Figures from Clarksons Research reveal shipping has just emerged from the second best year in a decade for rates, despite massive upheaval and demand disruption from the Covid-19 pandemic.

After all of the problems caused by global lockdowns, particularly in the first half of 2020, the ClarkSea Index of major vessel earnings ended last year at $14,839 per day — just 2% down on 2019.

Clarksons Research managing director Stephen Gordon called 2020 a "uniquely challenging year for the shipping industry".

But he added that many sectors saw a “disruption upside”, and the index finished at a higher level than any other year since 2010, with the exception of 2019.

This was despite globe seaborne trade falling 3.8% to 11.5bn tonnes.

In the first six months of 2020, the “stand-out performer” was tankers.

Five-year high for tankers

With floating storage peaking at 12% of the fleet and all-time record rates for product carriers, rates averaged out at their best level since 2015 — up 28% from 2019 for VLCCs, and 9% overall.

2020 in Clarksons' numbers

$14,839 per day

Average vessel earnings at year-end of the ClarkSea Index

2%

Decline in ClarkSea Index earnings since the end of 2019

3.8%

Decline in total seaborne trade in 2020

9%

Increase in average tanker rates for 2020

18%

Decline in average dry bulk earnings last year

"Although there were improvements from mid-year helped by strongly rebounding Chinese imports and periods of congestion, average dry earnings were down 18% year-on-year with capes recording their weakest year since 2016, although still 77% above this record low," Gordon said.

As TradeWinds reported at the end of the year, data from Clarksons and the Baltic Exchange showed that average spot earnings in 2020 were the worst they had been for at least five years across all main bulker segments.
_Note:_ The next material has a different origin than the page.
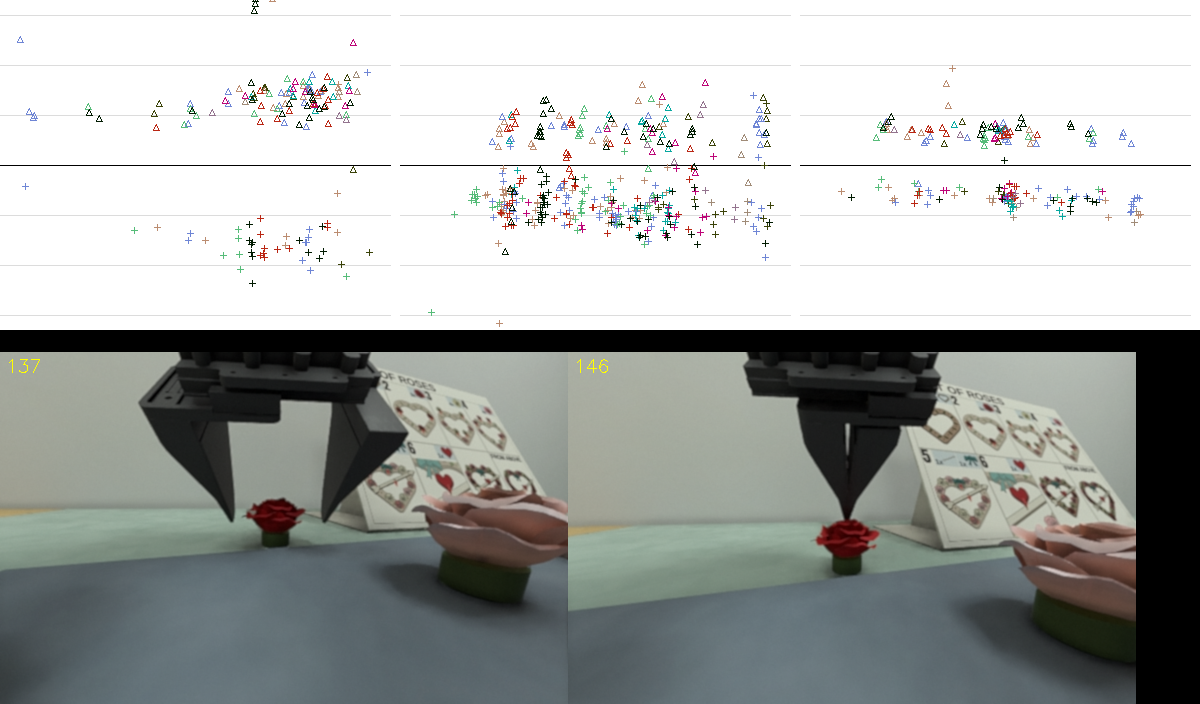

On 24 December, the Baltic Exchange reported the year's last assessment of the Baltic Dry Index — the benchmark spot indicator for the bulker business — at 1,366 points, up from 1,090 at the same time in 2019.

In the Clarksons Research report, the annual average of containership charter market earnings did edge to its highest level since 2008, but the sector has finished the year in spectacular fashion with surging charter rates and freight numbers jumping to all-time highs.

On the gas carrier side, rates also finished the year strongly and, across 2020, VLGC rates were up 4% to their highest levels since 2015, while short-term LNG charter rates have spiked recently.

Stressed and distressed

But outside these markets, the research unit of shipbroking giant Clarksons logged "huge stresses" across cruise, ferry and car carrier sectors.

Even there, "good improvements" were noted in the fourth quarter.

For offshore support ships, the year was similarly tough, but the offshore wind market saw record investment.

The 3.8% drop in sea trade across 2020 compares to a 4% fall after the 2008 financial crash.

The 2020 figure does not truly capture the full complexities of month-to-month changes, Clarksons argued.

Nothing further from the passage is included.